Ну, конечно, есть; я как раз о том и говорю, что оно есть в социализме, как и многое другое, еще более антидемократическое и антисоциалистическое, т. е. прямо враждебное социализму. Оно вползло под его крышу, всячески стараясь, ради соблазна, прикрыться чужим именем.
Но Бердяев не узнал его; не увидел маски; он зовет «социализмом» – самую определенную гримасу самого определенного «обратничества». Признаем же, что и тут Бердяев «соблазнен», и тут, борясь с личиной, играет только в руку обманщику.
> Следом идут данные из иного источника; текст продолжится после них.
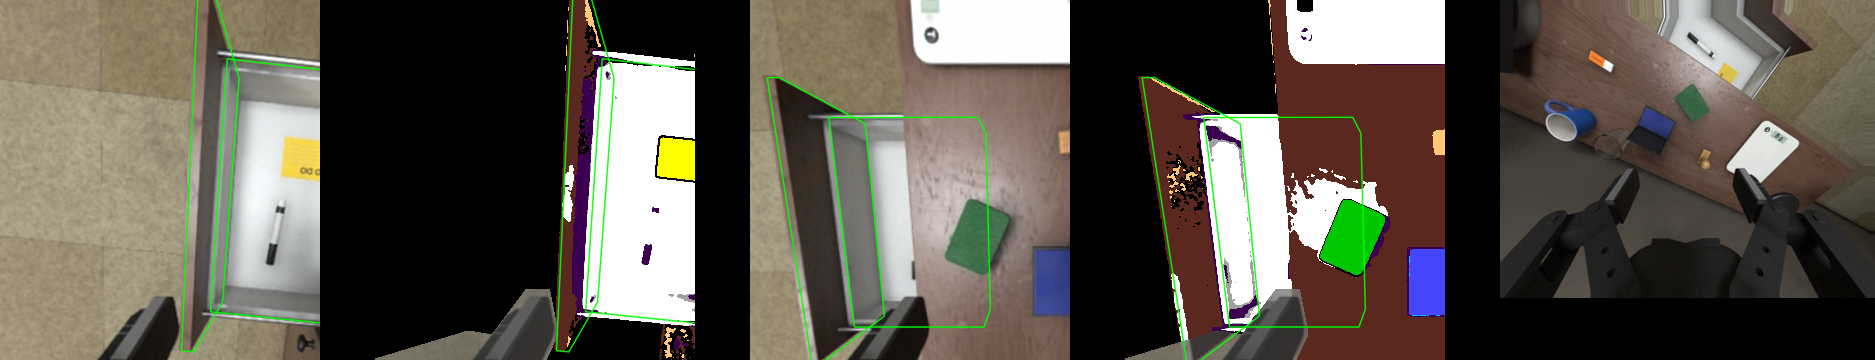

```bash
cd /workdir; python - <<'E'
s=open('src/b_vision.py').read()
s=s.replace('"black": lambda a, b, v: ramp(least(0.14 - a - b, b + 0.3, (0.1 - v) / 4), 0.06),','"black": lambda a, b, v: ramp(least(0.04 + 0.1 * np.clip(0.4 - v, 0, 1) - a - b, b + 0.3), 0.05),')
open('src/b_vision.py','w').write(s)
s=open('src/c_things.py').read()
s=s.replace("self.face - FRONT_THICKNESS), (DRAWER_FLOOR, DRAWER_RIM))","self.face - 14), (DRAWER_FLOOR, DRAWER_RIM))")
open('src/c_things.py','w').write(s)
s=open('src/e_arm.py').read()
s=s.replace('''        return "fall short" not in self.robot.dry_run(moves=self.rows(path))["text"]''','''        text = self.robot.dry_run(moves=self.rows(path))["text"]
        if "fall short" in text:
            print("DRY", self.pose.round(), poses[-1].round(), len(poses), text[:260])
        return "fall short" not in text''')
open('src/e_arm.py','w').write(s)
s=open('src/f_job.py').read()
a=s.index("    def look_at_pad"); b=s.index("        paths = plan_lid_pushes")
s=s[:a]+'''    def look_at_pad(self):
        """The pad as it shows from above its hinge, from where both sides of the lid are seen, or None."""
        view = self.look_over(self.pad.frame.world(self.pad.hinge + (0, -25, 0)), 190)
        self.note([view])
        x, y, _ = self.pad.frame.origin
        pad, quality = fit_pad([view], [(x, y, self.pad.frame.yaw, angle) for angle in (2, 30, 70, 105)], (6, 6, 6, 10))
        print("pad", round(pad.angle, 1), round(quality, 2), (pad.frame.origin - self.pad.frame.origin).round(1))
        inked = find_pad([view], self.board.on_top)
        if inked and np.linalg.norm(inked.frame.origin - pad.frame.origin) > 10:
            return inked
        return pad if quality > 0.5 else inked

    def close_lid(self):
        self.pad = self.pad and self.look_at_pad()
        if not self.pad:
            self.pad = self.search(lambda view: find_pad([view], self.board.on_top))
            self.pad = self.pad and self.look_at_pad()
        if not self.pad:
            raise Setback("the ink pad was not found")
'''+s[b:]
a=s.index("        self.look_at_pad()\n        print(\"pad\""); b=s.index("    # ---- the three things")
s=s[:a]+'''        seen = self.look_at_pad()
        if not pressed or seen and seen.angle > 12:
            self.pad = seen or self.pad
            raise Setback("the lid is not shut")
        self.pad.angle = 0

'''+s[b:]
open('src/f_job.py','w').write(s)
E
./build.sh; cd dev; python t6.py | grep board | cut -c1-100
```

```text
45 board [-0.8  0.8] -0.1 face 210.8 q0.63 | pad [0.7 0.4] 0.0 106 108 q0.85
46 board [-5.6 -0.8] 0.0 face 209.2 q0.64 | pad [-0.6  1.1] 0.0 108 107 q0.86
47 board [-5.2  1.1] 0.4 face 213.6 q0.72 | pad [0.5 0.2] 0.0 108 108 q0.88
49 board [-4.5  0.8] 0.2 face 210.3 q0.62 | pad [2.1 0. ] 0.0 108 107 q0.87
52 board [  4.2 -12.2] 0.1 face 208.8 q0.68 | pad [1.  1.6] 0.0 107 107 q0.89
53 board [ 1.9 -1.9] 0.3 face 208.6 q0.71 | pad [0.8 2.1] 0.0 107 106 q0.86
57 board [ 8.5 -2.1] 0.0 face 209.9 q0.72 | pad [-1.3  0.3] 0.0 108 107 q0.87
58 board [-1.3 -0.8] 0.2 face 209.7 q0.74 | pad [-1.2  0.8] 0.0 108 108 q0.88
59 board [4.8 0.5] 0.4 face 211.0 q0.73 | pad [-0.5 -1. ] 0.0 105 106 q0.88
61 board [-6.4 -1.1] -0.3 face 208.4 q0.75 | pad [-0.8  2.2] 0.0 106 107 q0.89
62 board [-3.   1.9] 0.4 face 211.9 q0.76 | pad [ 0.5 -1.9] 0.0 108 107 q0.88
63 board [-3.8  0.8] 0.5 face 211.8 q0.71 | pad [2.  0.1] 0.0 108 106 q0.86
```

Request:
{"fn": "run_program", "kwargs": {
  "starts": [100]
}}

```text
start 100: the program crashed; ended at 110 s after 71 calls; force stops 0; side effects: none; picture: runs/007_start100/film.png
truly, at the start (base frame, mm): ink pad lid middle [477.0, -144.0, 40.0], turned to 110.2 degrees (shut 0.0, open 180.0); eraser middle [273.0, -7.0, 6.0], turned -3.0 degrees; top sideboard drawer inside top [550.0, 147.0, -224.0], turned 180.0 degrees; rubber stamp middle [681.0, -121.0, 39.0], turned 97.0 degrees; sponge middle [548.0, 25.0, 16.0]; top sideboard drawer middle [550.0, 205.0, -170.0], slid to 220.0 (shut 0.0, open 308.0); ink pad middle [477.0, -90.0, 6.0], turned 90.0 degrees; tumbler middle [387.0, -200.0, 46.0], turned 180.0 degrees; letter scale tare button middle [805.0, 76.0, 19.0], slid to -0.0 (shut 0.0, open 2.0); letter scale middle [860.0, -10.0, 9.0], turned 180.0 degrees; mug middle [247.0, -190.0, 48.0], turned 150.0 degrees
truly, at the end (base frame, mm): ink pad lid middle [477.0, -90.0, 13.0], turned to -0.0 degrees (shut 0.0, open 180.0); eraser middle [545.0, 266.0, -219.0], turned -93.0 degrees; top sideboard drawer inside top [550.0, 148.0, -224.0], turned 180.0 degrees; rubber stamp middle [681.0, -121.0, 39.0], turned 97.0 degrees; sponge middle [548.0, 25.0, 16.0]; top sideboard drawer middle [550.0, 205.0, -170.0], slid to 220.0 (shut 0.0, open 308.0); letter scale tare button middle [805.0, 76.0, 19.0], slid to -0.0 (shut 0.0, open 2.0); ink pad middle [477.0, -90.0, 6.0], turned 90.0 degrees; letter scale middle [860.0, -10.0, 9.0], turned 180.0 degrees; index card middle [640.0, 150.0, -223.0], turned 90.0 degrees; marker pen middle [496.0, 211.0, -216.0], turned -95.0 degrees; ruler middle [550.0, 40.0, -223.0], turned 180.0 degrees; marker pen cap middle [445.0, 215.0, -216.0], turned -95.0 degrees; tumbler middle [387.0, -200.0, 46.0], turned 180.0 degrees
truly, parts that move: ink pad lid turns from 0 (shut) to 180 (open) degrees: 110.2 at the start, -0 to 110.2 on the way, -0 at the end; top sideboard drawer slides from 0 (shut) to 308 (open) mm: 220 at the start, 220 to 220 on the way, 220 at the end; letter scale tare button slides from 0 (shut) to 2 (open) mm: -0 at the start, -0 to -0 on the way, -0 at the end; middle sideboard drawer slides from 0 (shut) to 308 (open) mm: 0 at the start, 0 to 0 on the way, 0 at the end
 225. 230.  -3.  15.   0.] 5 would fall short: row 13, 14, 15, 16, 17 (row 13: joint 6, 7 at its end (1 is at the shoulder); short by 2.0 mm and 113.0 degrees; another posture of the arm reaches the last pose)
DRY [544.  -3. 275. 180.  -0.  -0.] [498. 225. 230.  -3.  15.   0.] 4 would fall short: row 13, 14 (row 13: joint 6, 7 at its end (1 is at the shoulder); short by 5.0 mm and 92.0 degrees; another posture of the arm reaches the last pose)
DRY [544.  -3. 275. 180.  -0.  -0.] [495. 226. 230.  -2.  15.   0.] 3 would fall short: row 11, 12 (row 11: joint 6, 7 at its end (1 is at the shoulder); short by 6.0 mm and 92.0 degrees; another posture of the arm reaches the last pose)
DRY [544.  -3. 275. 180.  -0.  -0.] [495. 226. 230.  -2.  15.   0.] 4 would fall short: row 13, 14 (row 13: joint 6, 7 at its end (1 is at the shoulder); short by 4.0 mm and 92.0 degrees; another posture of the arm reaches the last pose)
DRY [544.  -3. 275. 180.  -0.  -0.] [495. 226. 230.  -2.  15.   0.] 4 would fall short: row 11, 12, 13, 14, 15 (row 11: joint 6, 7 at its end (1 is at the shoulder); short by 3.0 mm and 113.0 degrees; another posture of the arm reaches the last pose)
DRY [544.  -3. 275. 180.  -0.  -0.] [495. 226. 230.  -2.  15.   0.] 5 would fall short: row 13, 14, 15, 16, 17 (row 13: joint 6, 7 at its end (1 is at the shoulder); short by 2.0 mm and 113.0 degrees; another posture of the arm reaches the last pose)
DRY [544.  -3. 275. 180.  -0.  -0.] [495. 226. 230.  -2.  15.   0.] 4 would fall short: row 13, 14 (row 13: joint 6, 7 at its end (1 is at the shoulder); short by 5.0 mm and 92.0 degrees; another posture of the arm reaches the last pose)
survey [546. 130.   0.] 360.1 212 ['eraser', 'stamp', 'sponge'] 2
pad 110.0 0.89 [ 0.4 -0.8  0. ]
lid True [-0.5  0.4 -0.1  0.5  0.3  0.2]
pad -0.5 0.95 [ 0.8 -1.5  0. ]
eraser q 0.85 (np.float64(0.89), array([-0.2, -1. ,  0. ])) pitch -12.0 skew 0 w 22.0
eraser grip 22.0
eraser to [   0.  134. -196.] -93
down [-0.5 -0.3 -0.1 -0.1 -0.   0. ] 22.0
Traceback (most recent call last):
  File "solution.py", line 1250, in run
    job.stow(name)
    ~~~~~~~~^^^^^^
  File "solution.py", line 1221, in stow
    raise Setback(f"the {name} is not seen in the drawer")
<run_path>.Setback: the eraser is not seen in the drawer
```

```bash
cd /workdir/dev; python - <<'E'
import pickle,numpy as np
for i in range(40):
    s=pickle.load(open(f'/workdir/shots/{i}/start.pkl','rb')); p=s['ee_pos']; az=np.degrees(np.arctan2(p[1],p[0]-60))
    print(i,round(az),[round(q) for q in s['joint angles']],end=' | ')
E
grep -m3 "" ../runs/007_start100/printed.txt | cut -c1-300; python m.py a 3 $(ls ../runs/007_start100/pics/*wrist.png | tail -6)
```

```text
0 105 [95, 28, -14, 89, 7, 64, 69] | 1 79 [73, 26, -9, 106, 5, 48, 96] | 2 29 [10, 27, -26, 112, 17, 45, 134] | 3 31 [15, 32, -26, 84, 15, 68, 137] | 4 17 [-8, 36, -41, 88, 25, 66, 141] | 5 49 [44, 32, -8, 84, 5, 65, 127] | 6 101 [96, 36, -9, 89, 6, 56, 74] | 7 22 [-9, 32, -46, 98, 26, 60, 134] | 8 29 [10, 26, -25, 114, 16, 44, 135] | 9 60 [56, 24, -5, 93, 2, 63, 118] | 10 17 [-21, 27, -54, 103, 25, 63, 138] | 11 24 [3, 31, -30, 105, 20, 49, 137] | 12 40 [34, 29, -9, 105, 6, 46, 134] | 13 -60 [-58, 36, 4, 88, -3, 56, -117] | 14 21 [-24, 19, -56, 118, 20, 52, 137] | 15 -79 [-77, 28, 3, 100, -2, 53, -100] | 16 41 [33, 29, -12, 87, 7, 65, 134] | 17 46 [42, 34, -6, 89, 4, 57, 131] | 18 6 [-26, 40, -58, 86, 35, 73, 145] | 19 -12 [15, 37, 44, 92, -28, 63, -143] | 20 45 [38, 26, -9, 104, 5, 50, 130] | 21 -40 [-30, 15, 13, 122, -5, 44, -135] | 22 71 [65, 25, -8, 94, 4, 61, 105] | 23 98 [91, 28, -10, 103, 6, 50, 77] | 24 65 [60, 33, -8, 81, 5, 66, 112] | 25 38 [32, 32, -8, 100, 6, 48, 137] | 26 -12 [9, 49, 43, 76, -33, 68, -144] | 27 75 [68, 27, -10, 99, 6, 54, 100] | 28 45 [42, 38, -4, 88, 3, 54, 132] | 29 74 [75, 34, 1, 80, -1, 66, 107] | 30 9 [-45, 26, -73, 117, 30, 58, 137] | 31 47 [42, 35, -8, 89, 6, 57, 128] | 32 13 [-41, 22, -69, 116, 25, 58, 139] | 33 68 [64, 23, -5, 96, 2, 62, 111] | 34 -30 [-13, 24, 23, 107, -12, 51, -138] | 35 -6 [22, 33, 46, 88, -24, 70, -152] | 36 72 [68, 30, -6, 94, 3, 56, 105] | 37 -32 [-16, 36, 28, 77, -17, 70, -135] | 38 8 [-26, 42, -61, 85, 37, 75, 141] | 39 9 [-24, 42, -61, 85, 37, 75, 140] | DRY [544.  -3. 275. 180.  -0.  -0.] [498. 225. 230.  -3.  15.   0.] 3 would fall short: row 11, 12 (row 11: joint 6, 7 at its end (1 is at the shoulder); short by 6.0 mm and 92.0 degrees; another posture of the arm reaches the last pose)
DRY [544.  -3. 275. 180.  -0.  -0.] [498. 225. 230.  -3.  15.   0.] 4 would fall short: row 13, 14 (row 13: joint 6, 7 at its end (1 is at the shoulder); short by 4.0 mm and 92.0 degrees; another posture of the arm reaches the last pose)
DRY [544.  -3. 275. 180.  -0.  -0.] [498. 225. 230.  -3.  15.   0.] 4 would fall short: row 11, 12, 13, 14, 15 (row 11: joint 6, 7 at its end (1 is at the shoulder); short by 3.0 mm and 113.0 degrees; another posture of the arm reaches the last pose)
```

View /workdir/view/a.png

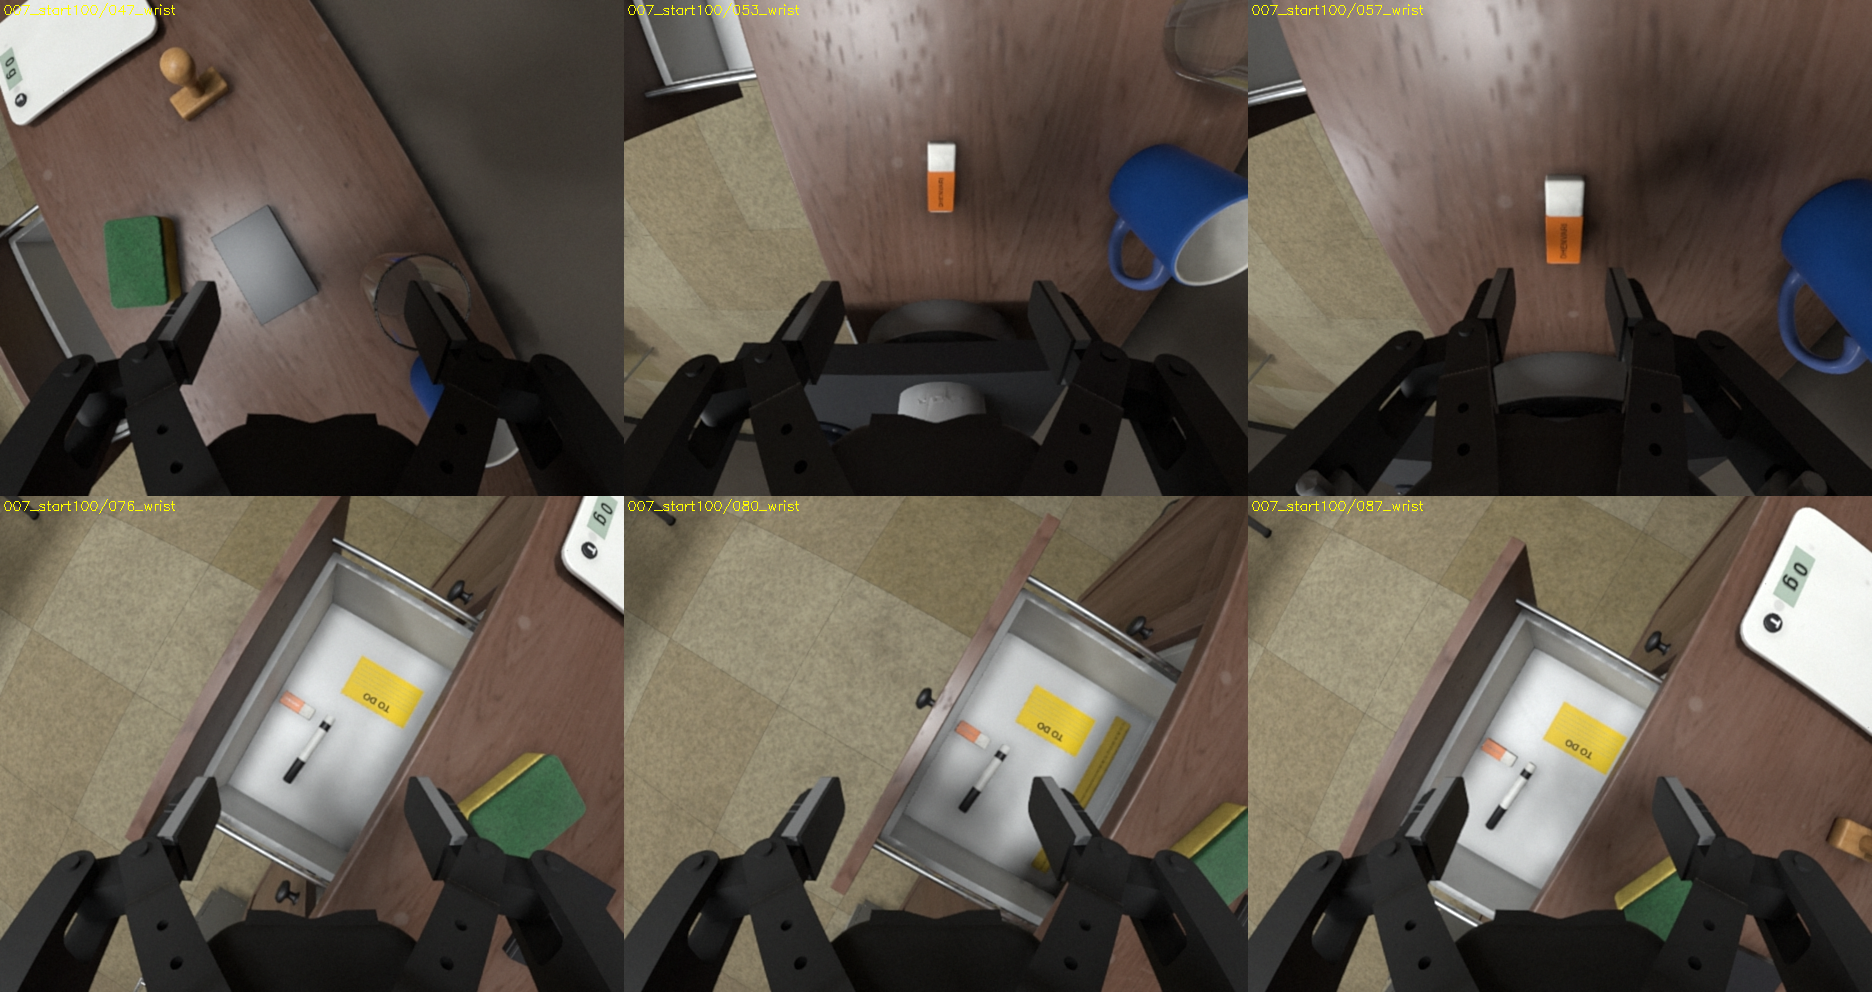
Соблазн, впрочем, не был бы соблазном, если б не соблазнял. Как судить других, когда ему поддаются даже люди, вроде Бердяева? Да говоря правду, были для этого, в наших демократических и социалистических течениях, достаточные основания. Не вырастало ли там издавна многое, что потом расцвело в большевистской России? Не было ли там подчеркнутого уклона к безличному коллективу, к обожествлению экономики, к воинствующему материализму – до совершенно «религиозной», экскоммуникативной, нетерпимости?
Было; и выражалось оно так ярко и резко, что даже одна моя статья (в 11 или 12 году), по этому поводу написанная, была прямо озаглавлена: «Обратная религия».
Соблазнительная примесь воинствующего материализма, нетерпимости, – духа «обратной религии», – имелась, хотя и в разной степени, решительно во всех наших демократических группировках; во всех, уклона так называемого «левого»[2]. Идея, благодаря этой злой подмеси, искажалась; и как раз та, которую всего ревнивее надо хранить от искажений, всего мужественнее защищать, ибо идея демократическая есть самая, по времени, драгоценная общественная идея.
В самом деле, не видели ли мы, какие три вопроса, – о «я», «ты» и «мы», – стоят перед человечеством на его пути? Стремление к Царству Божьему есть стремление к совершенству «мы», где, в свободной общности всех – утверждается равноценность всех «я». Идея демократическая, заключающая в себе те же начала свободы, личности и равенства-равноценности, и есть поэтому идея самая глубокая, то есть – религиозная.
Но если носители этой драгоценной идеи не осознают сами ее религиозного смысла – они плохо вооружены для ее защиты. Пока нет сознания – у идеи нет стержня, у борющихся за нее – нет критерия.
С каким усердием, с каким умением занимаются многие демократы разработкой вопросов политических, экономических, социальных и… не знают простой вещи: эти вопросы нужны, важны, как жемчужины для ожерелья, но ожерелья все-таки не будет, если не будет нити, на которую они нанизаны.
Соблазнителю ничего не стоило отвлечь их взоры от этой нити: он просто всю область положительной религии, где центр – христианство, заслонил от них исторической христианской церковью. Для примитивно-традиционного сознания – не достаточно ли? Религия – есть христианство, христианство – церковь, а церковь – священники и старушки или инквизиция. В лучшем, в самом лучшем случае – религия есть индивидуальное дело, ни к какой общественности не относящееся.
Можно, значит, в эту сторону и не смотреть…
В худшем случае такое постоянное соскальзывание со своего главного устоя грозит демократии полным крушением; но и в лучшем – оно задерживает ее рост, ее развитие, мешает одному из первых дел, которое предлежит всякой реализующейся демократии, – делу уравнения условий.
Равенство условий – есть единственная реальная форма, в которую может и должна воплощаться идея равенства-равноценности; единственная, этой идее отвечающая.